Era por volta das 6 e 40 da manhã, quando o sol frio aparecia mansinho na fila de consulta. Não tinha mais que oito pessoas ali. Cada qual carregando seus papéis e suas dúvidas. Duas senhoras e um senhor juntaram-se a mim. Não entendi, uma vez que meu silêncio causava espanto a eles. Talvez essa tenha sido a atração. 
Um senhor se aproxima e diz que operou o joelho faz um mês e que tinha ficado menor que o outro. Segundo o médico - assim, ele narrou -, era normal.
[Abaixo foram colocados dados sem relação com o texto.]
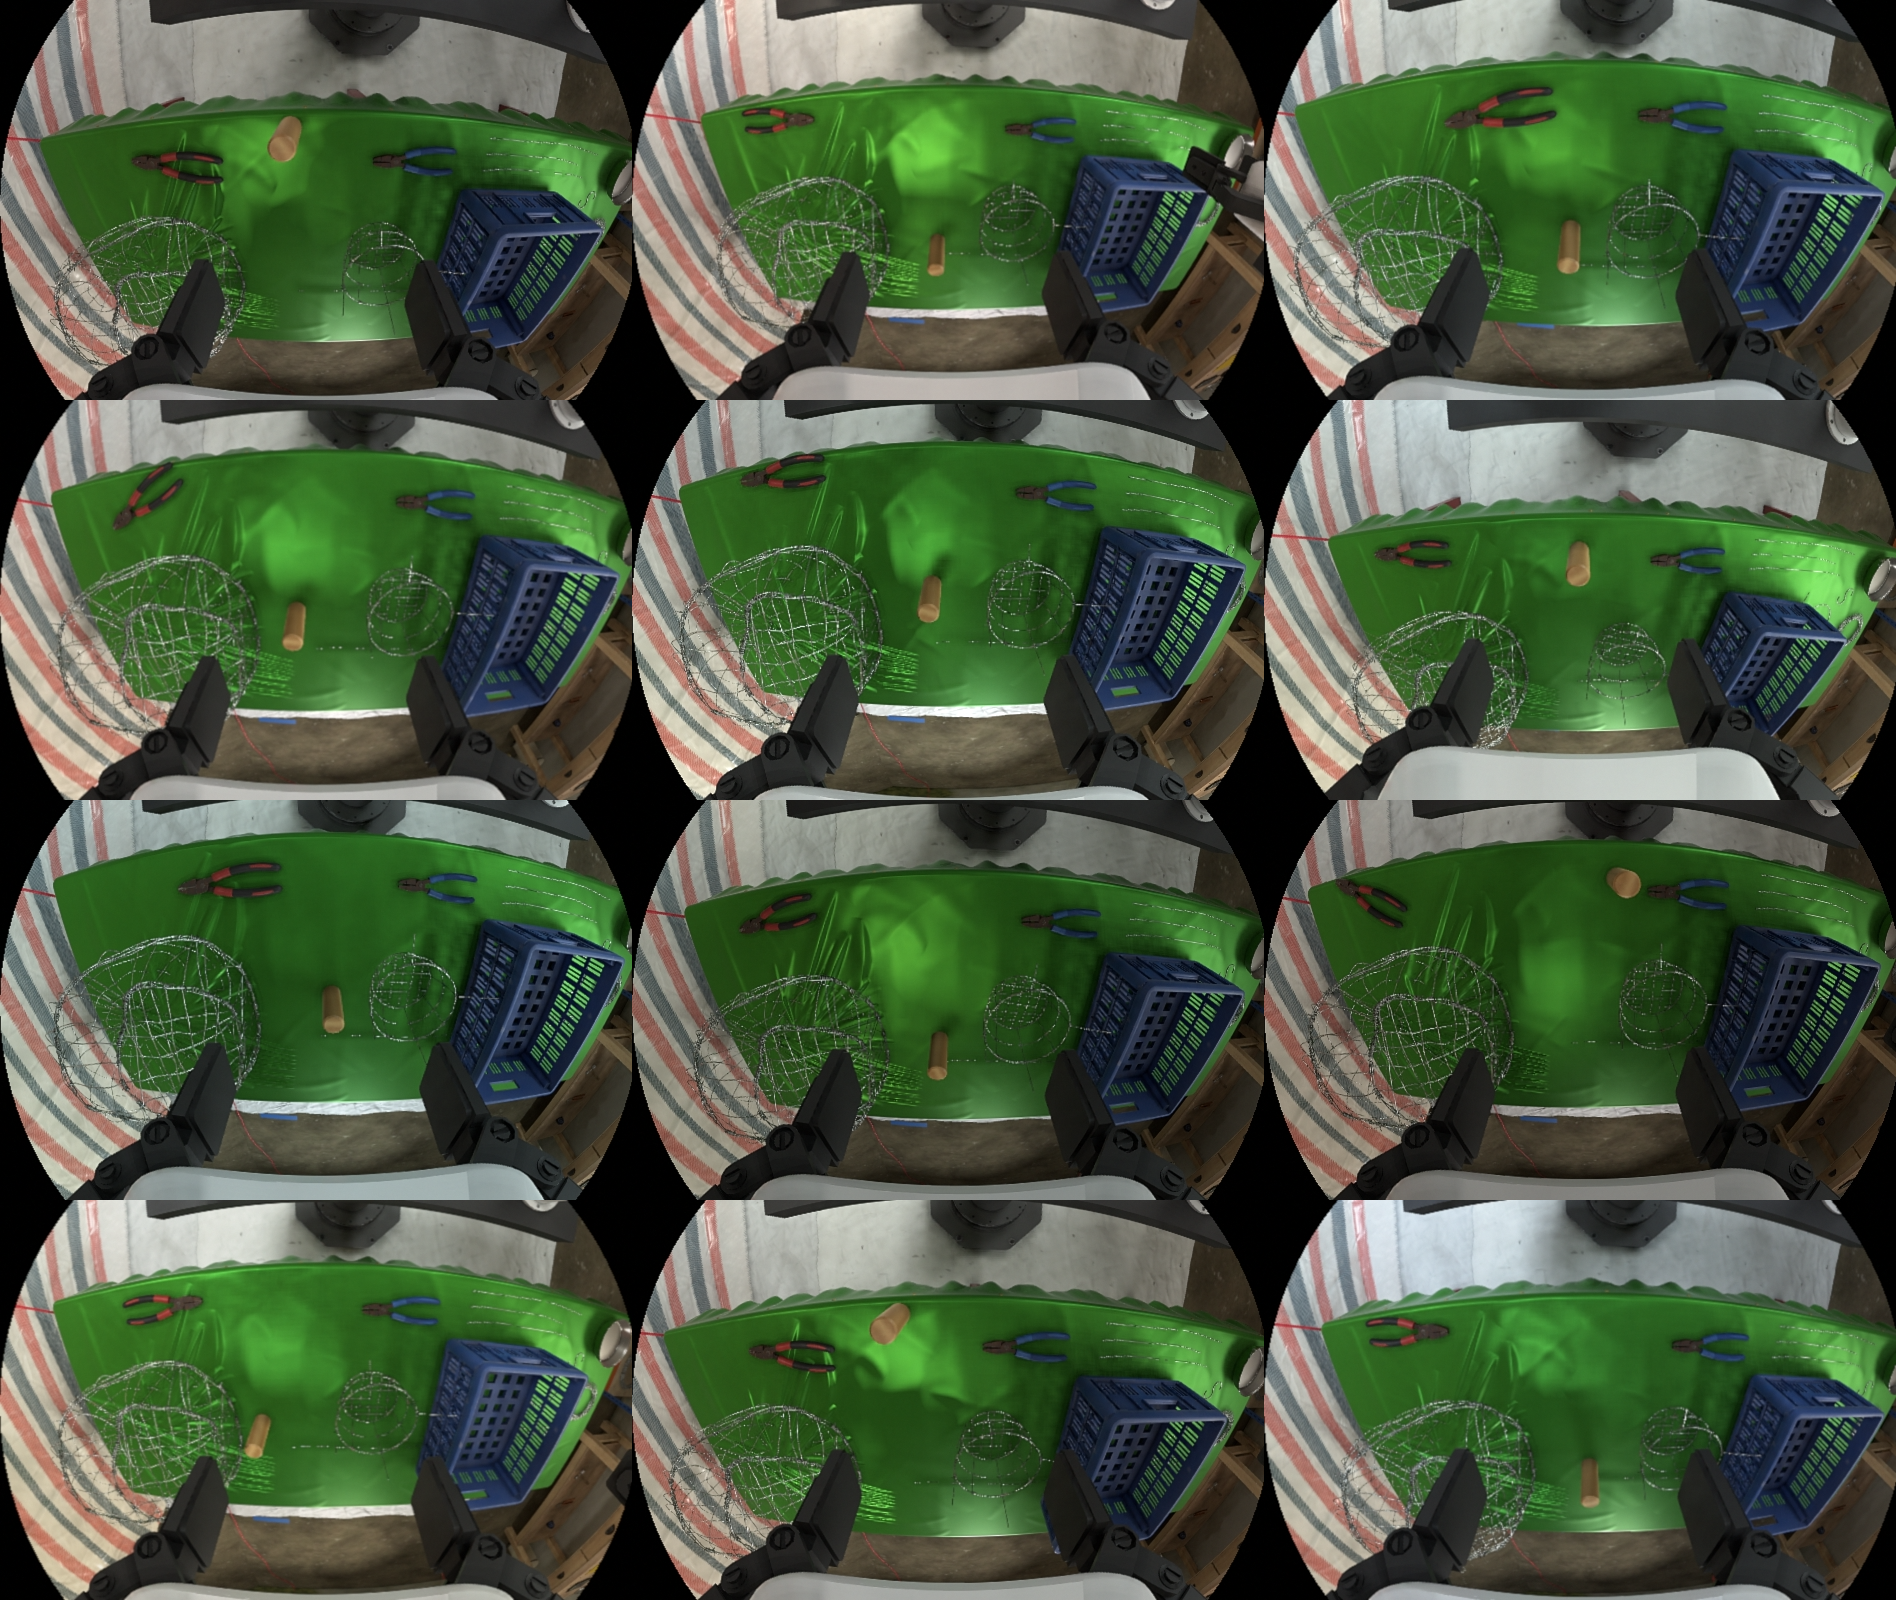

Uma outra senhora diz que veio para o retorno da cirurgia do segundo joelho. E eu, ali calada, respondi quando questionada: "Estou guardando a vaga para o meu pai enquanto ele tira o raio-x". No entanto, uma outra senhora que estava próxima, só observava e segurava uma sacolinha com papéis. Não parecia estar afim de conversa. Ainda assim, o senhor se aproximou:

- A senhora vai pra qual médico? - perguntou ele.
- Eu não sei não. - respondeu meio ríspida a senhora.
- Oxe, comé que a senhora num sabe o nome do médico? - questionou o senhor um tanto inconveniente.
- Oxe e porque eu tenho que saber? Eu marquei a consulta. Quem tem que saber o meu nome é a mulé que me atendeu.
- Mas a senhora num perguntou não? Pegou nenhum papel? - indaga o senhor ainda inconformado.
- Eu não. Eu liguei pra cá. Eu marquei por telefone. Como é que eu ia ter um papel? - responde a senhora já irritada.
- Num é mulé? Pra quê? - pergunta se dirigindo a uma outra mulher ao seu lado.
- É, mulher. Eles tem lá anotado.

O silêncio percorre entre eles por uns 40 segundos. Mas a dúvida teria que ser sanada. 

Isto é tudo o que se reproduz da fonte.